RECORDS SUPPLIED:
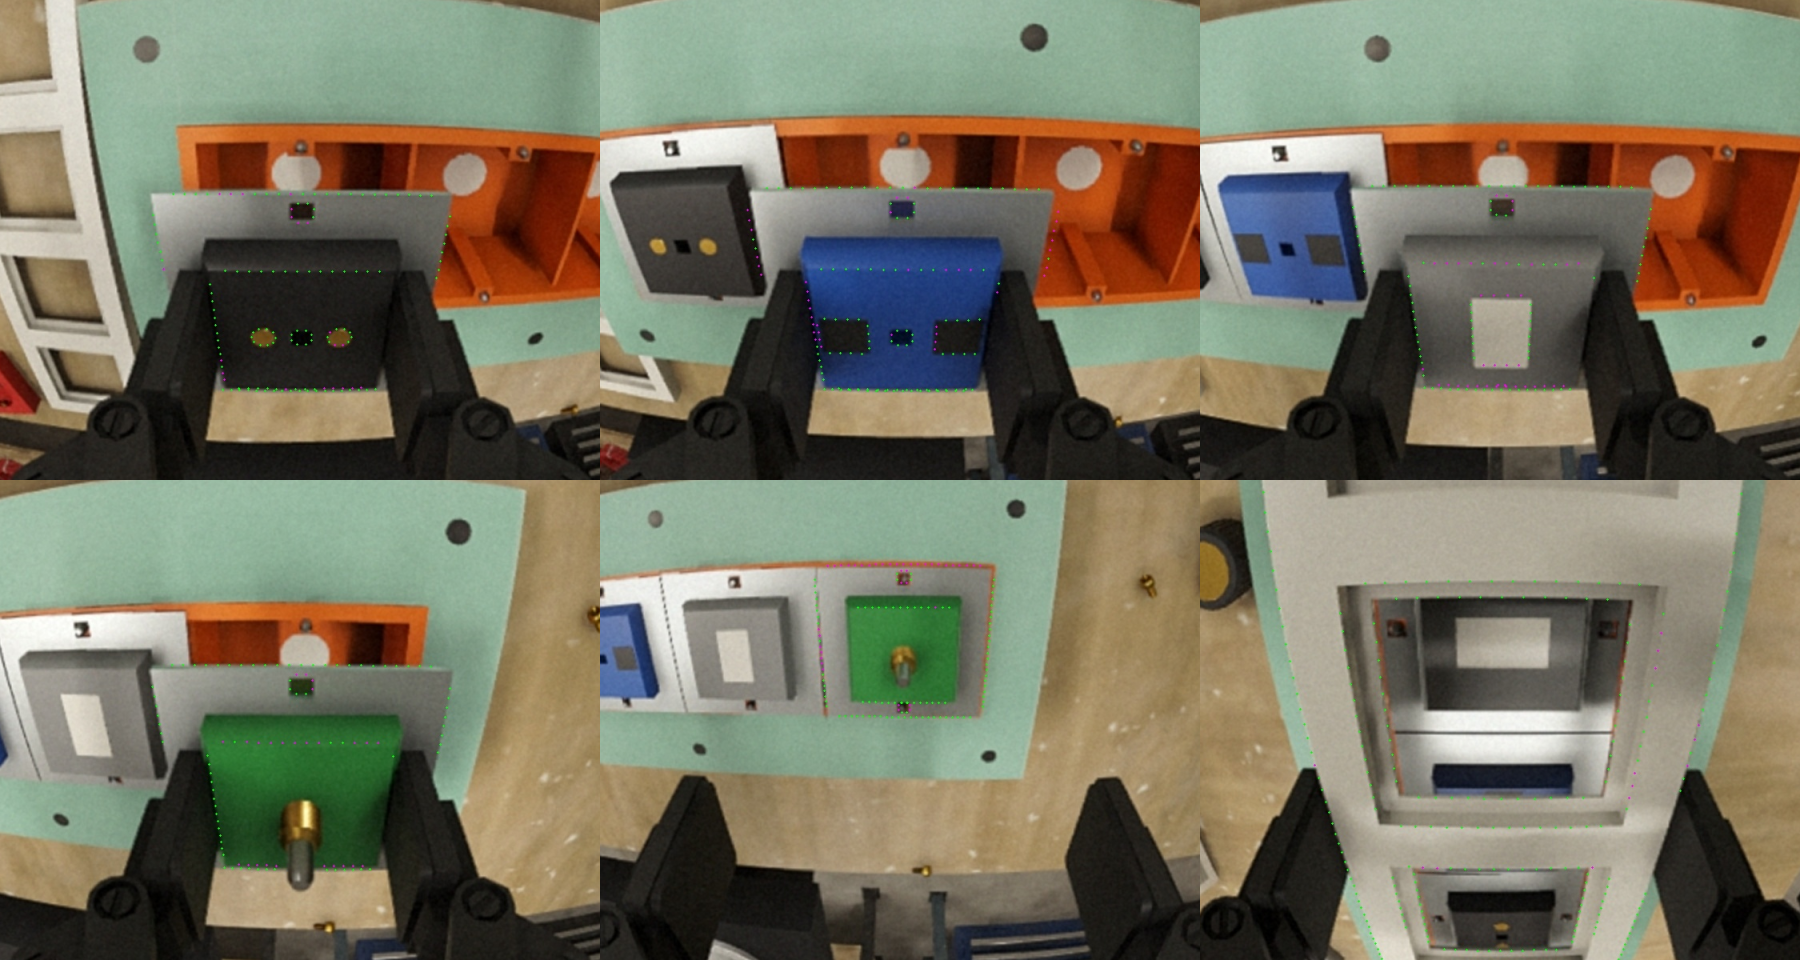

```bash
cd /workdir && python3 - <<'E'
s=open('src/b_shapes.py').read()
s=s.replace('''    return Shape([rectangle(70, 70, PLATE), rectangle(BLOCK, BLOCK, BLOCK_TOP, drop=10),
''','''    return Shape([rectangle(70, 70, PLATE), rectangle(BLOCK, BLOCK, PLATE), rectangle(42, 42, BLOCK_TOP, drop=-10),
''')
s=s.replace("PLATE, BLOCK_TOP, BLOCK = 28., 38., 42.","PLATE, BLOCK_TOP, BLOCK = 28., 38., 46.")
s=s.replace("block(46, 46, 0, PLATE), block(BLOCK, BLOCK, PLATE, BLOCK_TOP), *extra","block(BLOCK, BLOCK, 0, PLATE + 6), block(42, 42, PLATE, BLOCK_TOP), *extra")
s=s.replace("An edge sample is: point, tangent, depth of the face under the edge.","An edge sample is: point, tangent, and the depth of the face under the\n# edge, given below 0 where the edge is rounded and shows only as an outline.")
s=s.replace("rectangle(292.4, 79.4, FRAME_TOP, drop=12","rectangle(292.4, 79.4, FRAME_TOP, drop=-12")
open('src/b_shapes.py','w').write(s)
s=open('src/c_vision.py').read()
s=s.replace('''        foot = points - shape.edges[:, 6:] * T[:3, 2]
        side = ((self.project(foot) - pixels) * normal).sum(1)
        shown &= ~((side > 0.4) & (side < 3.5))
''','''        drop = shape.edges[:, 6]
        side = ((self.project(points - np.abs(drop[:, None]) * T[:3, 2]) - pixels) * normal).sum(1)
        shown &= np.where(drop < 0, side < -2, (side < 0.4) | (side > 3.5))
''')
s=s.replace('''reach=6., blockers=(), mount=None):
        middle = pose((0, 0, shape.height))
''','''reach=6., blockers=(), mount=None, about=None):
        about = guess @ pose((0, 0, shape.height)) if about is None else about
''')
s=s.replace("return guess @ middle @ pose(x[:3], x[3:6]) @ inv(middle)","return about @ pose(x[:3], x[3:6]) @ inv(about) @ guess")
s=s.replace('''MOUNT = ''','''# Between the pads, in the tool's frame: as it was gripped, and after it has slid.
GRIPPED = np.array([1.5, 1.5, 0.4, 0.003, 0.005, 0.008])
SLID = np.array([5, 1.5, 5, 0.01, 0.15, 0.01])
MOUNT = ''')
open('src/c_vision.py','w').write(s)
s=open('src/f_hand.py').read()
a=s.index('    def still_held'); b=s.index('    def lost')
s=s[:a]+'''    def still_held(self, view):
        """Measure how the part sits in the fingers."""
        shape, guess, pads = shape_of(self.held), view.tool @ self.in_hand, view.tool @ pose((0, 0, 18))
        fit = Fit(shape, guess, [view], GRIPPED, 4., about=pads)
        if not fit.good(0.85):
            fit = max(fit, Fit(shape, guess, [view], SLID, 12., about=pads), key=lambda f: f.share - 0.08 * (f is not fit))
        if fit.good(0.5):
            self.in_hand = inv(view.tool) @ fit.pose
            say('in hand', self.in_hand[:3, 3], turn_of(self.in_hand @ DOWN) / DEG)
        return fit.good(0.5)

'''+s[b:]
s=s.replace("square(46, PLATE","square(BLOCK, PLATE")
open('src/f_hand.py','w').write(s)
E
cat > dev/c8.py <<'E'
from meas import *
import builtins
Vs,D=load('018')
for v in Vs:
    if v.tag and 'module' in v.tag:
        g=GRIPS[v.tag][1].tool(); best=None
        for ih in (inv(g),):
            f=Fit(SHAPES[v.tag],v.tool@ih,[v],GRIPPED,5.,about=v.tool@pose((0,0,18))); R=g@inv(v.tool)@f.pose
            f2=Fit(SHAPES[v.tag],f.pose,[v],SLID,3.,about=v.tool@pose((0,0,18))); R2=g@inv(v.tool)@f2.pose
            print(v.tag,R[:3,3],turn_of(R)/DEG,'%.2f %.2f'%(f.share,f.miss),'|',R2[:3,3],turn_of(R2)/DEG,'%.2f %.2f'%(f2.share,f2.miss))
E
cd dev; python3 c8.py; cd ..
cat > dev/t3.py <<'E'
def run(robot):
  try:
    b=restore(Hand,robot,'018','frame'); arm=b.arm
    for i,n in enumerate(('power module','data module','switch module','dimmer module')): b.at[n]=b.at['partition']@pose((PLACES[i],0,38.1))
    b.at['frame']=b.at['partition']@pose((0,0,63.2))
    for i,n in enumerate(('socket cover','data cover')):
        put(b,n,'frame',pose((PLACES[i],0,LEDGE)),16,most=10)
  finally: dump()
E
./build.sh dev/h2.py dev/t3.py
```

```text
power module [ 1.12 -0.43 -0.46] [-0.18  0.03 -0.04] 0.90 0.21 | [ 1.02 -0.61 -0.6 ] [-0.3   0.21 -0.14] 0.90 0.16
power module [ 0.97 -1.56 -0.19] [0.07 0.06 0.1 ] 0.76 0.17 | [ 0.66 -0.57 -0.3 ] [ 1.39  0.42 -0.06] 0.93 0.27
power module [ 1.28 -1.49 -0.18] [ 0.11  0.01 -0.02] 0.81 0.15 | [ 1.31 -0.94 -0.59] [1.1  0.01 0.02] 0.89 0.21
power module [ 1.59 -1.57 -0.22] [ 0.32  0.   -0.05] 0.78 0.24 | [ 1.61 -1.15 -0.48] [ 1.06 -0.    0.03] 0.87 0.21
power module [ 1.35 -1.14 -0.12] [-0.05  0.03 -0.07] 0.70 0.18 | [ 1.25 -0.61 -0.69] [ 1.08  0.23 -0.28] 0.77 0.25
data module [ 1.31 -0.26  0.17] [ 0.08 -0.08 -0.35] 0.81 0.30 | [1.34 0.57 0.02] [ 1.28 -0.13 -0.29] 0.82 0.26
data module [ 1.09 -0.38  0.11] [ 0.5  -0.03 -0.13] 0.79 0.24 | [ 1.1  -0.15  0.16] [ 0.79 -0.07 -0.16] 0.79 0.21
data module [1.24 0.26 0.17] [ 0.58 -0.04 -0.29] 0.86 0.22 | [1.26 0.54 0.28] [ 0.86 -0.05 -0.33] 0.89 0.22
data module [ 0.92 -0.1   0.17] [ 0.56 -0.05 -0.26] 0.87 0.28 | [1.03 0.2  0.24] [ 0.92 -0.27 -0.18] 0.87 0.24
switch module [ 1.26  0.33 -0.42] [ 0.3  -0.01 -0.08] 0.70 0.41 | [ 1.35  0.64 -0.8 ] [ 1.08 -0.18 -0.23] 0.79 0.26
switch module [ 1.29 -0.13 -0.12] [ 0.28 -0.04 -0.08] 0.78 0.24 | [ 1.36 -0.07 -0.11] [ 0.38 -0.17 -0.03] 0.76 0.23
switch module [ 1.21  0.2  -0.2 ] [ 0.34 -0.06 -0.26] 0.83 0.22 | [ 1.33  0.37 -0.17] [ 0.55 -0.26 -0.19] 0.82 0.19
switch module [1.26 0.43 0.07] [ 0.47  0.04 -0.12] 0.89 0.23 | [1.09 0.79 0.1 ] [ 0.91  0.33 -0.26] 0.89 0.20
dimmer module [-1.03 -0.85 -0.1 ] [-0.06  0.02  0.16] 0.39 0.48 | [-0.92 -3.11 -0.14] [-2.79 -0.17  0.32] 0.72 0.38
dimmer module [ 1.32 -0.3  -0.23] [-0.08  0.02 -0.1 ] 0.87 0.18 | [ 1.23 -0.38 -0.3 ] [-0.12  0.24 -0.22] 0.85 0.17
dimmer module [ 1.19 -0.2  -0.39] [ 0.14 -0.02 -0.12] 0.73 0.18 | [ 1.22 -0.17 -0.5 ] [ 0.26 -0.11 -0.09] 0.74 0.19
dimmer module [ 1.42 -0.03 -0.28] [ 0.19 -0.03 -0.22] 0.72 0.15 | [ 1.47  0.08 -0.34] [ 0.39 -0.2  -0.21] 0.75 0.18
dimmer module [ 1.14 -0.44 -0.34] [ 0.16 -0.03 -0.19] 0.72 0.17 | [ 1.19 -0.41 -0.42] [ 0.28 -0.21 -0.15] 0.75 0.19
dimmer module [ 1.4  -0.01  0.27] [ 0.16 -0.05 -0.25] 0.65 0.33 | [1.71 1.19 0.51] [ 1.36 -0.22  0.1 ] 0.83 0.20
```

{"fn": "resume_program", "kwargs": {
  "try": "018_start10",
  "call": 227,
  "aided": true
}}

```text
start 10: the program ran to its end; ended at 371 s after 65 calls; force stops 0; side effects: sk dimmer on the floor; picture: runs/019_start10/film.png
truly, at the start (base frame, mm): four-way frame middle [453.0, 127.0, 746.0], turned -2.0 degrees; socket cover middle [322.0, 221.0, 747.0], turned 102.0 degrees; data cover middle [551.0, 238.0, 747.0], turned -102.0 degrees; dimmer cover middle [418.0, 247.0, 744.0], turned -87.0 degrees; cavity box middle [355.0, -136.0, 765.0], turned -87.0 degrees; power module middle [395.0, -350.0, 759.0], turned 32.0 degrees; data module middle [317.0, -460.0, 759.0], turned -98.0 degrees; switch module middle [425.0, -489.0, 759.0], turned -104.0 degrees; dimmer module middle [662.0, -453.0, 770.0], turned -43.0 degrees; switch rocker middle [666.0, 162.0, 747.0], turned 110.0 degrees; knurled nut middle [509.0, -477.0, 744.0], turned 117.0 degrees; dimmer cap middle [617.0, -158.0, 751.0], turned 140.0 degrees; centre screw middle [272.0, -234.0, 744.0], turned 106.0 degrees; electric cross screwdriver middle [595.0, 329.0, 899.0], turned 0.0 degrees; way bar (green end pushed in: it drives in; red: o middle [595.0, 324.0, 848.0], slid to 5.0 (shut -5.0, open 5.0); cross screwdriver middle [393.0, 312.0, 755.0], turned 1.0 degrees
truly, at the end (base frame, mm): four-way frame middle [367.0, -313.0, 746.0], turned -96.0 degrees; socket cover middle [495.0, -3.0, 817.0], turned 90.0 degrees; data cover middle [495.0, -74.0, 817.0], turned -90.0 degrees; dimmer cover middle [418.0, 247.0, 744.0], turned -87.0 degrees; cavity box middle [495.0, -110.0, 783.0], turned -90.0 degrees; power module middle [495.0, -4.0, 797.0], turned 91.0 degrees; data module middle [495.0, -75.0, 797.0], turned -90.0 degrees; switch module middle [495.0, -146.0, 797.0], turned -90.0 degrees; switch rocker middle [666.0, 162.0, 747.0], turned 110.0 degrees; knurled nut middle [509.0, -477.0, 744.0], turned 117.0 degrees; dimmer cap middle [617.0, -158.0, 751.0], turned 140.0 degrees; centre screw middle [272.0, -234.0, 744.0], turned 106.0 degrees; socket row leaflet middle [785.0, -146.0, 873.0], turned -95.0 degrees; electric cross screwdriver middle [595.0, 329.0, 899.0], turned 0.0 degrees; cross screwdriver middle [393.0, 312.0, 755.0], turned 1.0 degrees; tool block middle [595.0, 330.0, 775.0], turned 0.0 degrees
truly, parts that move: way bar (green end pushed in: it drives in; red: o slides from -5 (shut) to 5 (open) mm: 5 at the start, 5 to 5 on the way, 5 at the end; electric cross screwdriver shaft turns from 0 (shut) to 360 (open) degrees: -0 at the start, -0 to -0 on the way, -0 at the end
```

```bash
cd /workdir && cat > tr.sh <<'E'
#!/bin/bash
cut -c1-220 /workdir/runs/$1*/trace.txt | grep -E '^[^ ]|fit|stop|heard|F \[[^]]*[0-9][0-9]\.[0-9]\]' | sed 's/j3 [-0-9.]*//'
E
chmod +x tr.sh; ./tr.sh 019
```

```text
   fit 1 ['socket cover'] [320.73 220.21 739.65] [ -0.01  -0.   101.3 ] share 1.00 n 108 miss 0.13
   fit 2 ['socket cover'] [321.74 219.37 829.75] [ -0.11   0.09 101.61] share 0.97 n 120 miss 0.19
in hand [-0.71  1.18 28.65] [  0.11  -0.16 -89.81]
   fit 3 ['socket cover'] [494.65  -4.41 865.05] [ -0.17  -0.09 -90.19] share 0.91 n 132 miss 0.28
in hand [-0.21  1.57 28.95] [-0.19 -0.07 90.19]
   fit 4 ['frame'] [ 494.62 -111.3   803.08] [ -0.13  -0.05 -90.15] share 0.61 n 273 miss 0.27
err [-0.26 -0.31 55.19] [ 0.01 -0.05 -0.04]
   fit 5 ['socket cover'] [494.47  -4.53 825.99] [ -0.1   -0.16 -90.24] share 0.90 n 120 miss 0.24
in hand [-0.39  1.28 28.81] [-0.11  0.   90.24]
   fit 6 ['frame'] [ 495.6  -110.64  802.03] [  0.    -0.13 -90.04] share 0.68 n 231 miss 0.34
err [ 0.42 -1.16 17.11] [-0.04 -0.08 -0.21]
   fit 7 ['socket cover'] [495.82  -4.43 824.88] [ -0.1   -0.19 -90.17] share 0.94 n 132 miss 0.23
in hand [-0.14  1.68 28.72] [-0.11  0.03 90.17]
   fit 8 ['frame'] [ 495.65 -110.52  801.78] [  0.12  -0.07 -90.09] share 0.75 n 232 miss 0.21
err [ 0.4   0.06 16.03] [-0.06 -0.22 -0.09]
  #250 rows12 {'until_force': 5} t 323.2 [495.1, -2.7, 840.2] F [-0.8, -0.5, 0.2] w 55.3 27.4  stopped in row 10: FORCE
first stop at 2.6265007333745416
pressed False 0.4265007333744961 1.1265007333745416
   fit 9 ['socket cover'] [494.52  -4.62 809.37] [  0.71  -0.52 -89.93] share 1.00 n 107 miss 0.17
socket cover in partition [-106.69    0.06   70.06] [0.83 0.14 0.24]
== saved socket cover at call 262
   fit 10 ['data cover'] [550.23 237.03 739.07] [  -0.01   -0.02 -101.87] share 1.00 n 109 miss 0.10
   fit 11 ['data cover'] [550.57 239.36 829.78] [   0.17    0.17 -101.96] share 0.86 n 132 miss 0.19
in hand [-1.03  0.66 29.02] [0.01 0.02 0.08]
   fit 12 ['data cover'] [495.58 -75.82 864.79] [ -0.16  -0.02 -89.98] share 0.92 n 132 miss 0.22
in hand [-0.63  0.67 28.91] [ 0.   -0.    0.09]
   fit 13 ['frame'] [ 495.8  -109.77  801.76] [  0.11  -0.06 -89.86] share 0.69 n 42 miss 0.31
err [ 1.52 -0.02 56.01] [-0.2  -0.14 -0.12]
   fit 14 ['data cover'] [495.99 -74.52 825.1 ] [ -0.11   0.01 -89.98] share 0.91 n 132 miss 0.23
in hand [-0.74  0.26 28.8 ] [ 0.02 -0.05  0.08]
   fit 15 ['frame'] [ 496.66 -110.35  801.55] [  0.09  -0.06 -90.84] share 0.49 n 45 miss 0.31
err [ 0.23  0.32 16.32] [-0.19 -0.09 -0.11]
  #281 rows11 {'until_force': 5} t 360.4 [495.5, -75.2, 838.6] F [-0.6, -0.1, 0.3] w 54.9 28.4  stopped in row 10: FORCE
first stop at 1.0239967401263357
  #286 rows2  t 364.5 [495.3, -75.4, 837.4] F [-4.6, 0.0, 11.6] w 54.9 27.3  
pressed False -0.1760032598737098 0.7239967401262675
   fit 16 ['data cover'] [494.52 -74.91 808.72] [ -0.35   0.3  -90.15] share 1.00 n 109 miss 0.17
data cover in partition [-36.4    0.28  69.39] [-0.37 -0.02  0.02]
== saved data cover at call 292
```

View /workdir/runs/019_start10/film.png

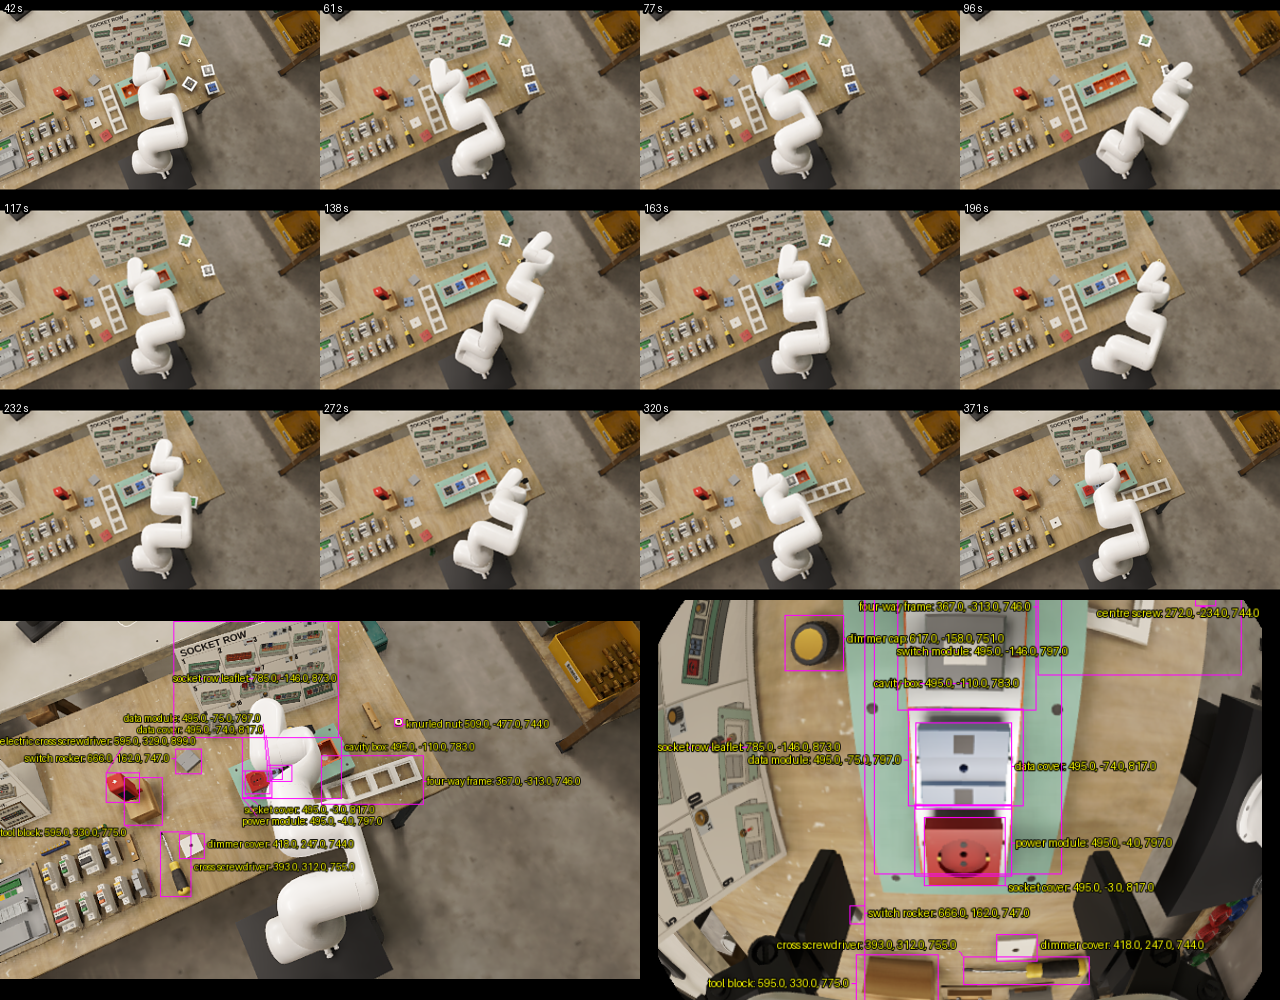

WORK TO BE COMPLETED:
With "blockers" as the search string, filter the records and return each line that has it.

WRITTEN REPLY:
s=s.replace('''reach=6., blockers=(), mount=None):
''','''reach=6., blockers=(), mount=None, about=None):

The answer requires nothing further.